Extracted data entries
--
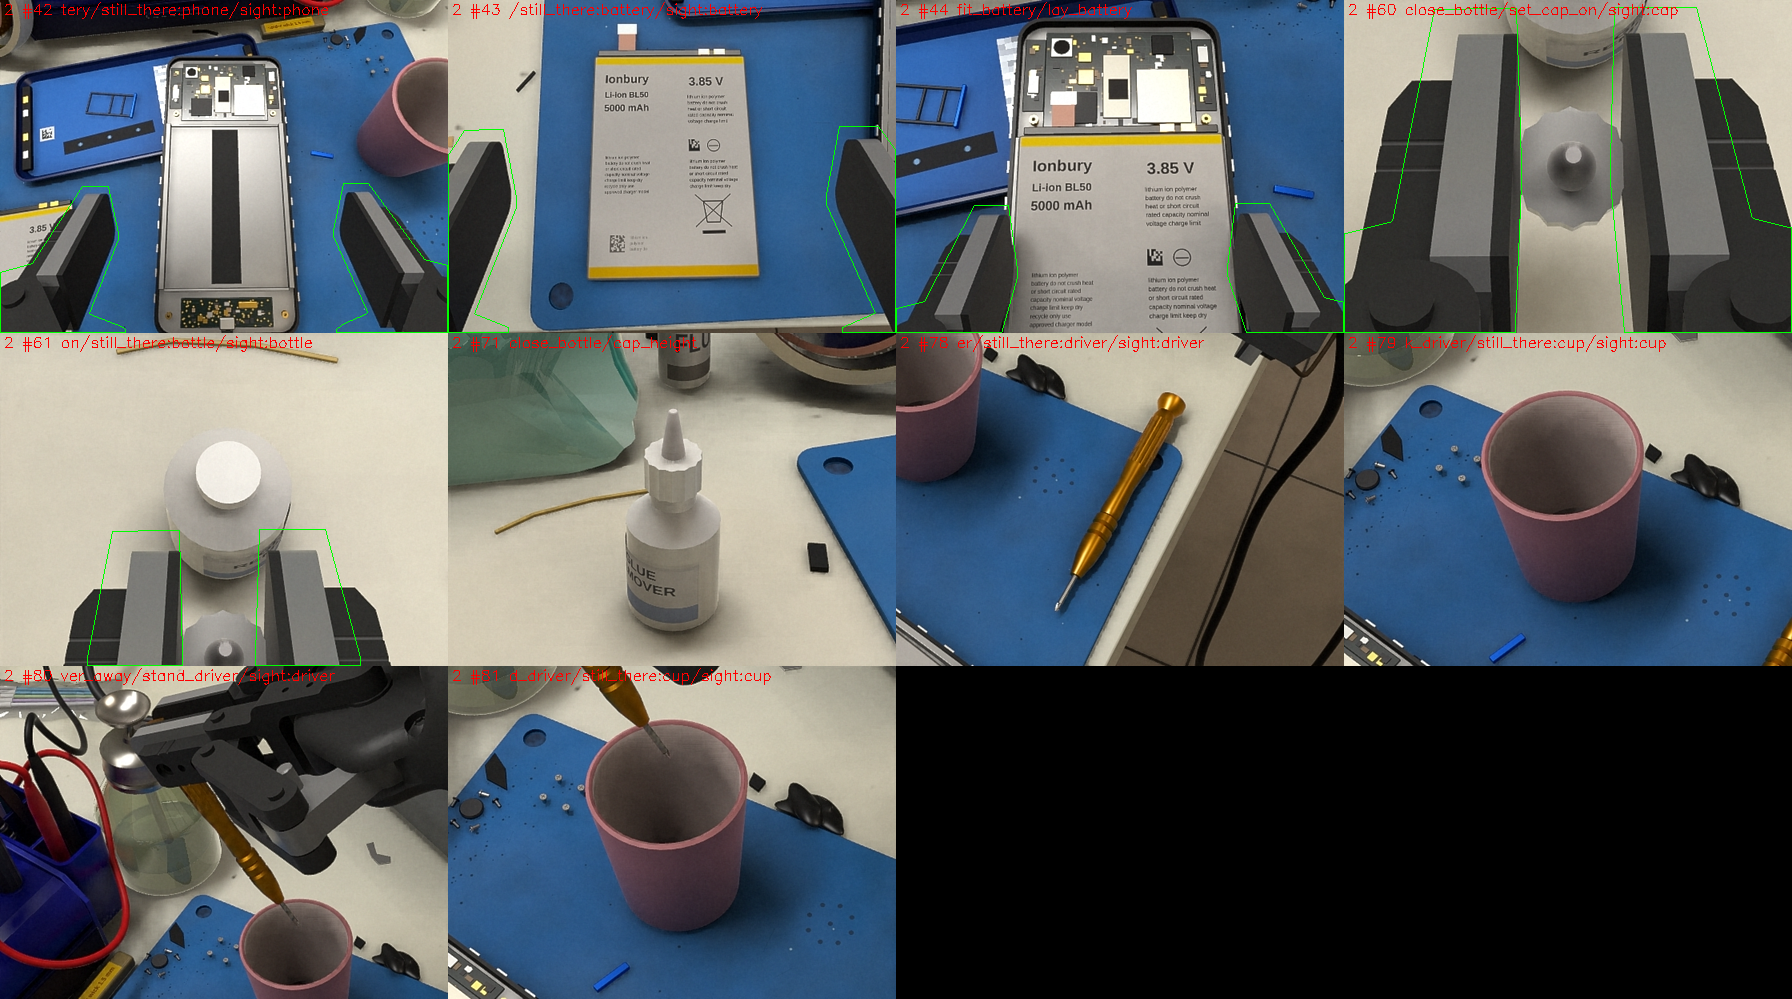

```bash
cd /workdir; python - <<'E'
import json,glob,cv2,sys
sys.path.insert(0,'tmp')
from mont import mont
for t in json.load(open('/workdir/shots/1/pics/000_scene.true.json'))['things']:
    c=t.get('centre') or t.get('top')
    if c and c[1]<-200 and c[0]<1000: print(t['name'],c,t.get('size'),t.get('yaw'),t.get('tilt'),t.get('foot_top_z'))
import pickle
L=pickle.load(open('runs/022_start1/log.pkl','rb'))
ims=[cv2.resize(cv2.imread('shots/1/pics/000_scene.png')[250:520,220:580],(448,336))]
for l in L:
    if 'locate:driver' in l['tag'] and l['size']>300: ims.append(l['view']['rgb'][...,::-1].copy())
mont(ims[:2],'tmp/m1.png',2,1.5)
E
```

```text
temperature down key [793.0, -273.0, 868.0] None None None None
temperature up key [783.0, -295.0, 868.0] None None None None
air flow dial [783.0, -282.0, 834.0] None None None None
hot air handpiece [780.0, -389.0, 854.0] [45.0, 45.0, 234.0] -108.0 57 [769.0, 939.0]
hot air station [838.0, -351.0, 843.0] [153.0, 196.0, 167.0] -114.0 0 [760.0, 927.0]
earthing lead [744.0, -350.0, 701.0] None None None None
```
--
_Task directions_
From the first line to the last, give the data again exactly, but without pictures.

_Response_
```bash
cd /workdir; python - <<'E'
import json,glob,cv2,sys
sys.path.insert(0,'tmp')
from mont import mont
for t in json.load(open('/workdir/shots/1/pics/000_scene.true.json'))['things']:
    c=t.get('centre') or t.get('top')
    if c and c[1]<-200 and c[0]<1000: print(t['name'],c,t.get('size'),t.get('yaw'),t.get('tilt'),t.get('foot_top_z'))
import pickle
L=pickle.load(open('runs/022_start1/log.pkl','rb'))
ims=[cv2.resize(cv2.imread('shots/1/pics/000_scene.png')[250:520,220:580],(448,336))]
for l in L:
    if 'locate:driver' in l['tag'] and l['size']>300: ims.append(l['view']['rgb'][...,::-1].copy())
mont(ims[:2],'tmp/m1.png',2,1.5)
E
```

```text
temperature down key [793.0, -273.0, 868.0] None None None None
temperature up key [783.0, -295.0, 868.0] None None None None
air flow dial [783.0, -282.0, 834.0] None None None None
hot air handpiece [780.0, -389.0, 854.0] [45.0, 45.0, 234.0] -108.0 57 [769.0, 939.0]
hot air station [838.0, -351.0, 843.0] [153.0, 196.0, 167.0] -114.0 0 [760.0, 927.0]
earthing lead [744.0, -350.0, 701.0] None None None None
```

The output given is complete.